Talvez a pretensão do livro de ser uma história sem começo nem fim tenha sido frustrada, pois na verdade tem uma certa lógica interna, e sabe, de certa maneira, a direção em que está seguindo e a história que quer contar. Mas é interessante na abordagem de que fatos ocorridos a terceiros desconhecidos no passado podem influenciar nas nossas vidas presentes. Lembrei-me nesse aspecto de A Terra Inteira e o Céu Infinito, de Ruth Ozeki, já comentado neste blog. Mas o diário de Imp ao final do livro, depois do fim da narrativa, demonstra que a vida segue imprevisível e com um fim desconhecido. 

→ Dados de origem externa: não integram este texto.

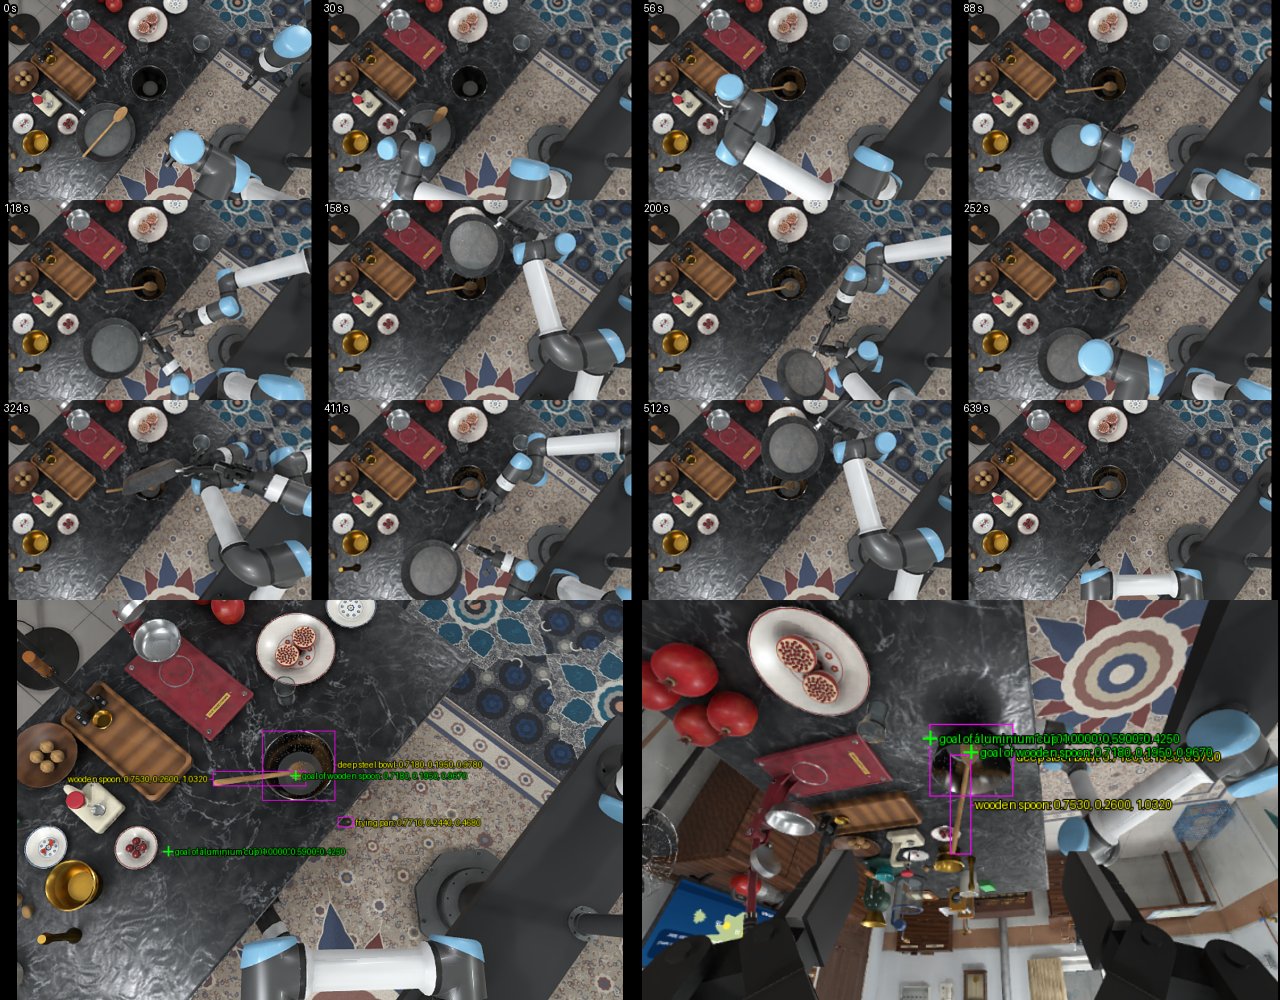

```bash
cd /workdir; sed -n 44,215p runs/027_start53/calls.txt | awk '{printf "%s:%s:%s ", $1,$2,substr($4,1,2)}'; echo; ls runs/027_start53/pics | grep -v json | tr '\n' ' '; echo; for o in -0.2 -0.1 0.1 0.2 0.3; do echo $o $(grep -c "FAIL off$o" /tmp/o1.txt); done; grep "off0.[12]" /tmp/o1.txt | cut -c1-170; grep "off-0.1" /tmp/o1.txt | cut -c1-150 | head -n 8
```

"Cada vez mais começo a entender como as histórias de Saltonstall e de A Menina Submersa são parte integrante da minha vida (...), mesmo que eu não afirme que seja verdadeiramente o início das coisas que aconteceram. Não em sentido objetivo. Se eu fizesse isso, estaria fugindo da questão. Será que o início foi a primeira vez que vi o quadro, no meu décimo primeiro aniversário, ou foi a criação de Saltonstall, em 1898? Ou seria melhor começar com a construção da represa, em 1886? Instintivamente continuei procurando por esse tipo de começo..."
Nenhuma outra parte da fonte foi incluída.